SGN-CD33A is comprised of three parts: A cysteine-engineered anti-CD33 antibody enabling uniform site-specific conjugation, a cleavable dipeptide linker that is highly stable in circulation, and a PBD dimer that binds DNA with high intrinsic affinity. PBD dimers are a class of DNA-crosslinking agents significantly more potent than systemic chemotherapeutic drugs. SGN-CD33A employs a novel linker system and proprietary, site-specific conjugation technology (EC-mAb) that allows uniform drug-loading of the cell-killing PBD agent to the anti-CD33 antibody. The ADC is designed to be stable in the bloodstream and to release its cytotoxic agent upon internalization into CD33-expressing cells.

Disease:

acute myeloid leukemia

Therapeutic area: Cancer - Oncology

Country: USA

Trial details:

Latest news:

* On December 18, 2014, Seattle Genetics announced initiation of a phase 1b clinical trial of SGN-CD33A in combination with standard of care chemotherapy, including cytarabine and daunorubicin, for patients with newly diagnosed acute myeloid leukemia (AML). The trial will also evaluate SGN-CD33A in the consolidation setting for AML, both in combination with cytarabine and as a single-agent maintenance regimen. The study is a phase 1b, open-label, multi-center, dose-escalation clinical trial designed to evaluate SGN-CD33A administered in combination with frontline standard of care regimens for induction (cytarabine and daunorubicin) and/or consolidation (cytarabine). In addition, the study will evaluate single-agent SGN-CD33A as a maintenance regimen. The primary endpoints are determination of the maximum tolerated dose and safety profile of SGN-CD33A in these settings. In addition, the trial will evaluate anti-leukemic activity, pharmacokinetics, progression-free survival and overall survival. The phase 1b trial will enroll approximately 90 patients at multiple centers in the United States.

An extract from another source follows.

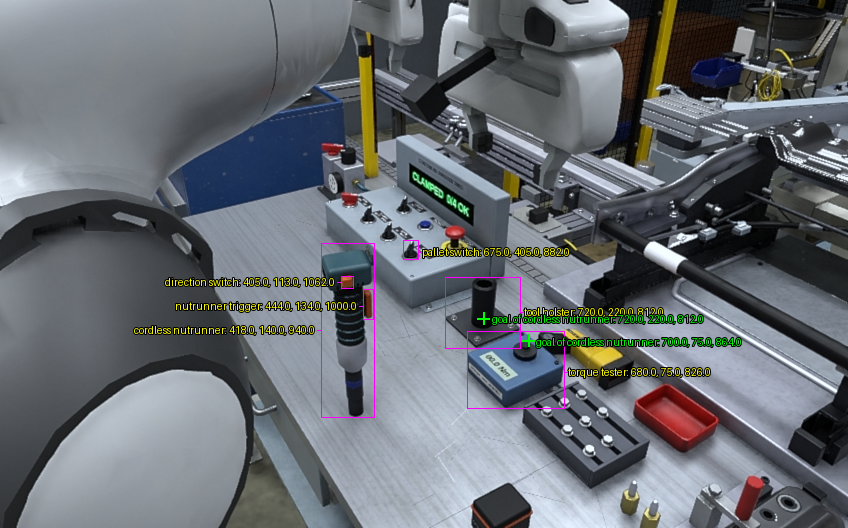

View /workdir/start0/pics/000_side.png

Clinical data from an ongoing phase 1 trial of SGN-CD33A in AML were presented in an oral session at the 2014 American Society of Hematology (ASH) Annual Meeting (Abstract #623). In this dose-escalation study, 56 patients had been enrolled. Patients were primarily older (median age 75 years) with relapsed AML, predominantly with intermediate or adverse cytogenetic risk and 55 percent had underlying myelodysplasia. Single-agent SGN-CD33A induced bone marrow blast clearance in 44 percent of evaluable patients treated across all dose levels, including 21 percent with a complete remission or complete remission with incomplete recovery (CR/CRi). A dose-response relationship is evolving, with 77 percent of patients treated at doses greater than or equal to 40 micrograms per kilogram achieving at least 50 percent blast reduction. Adverse events were generally manageable and associated with underlying myelosuppression.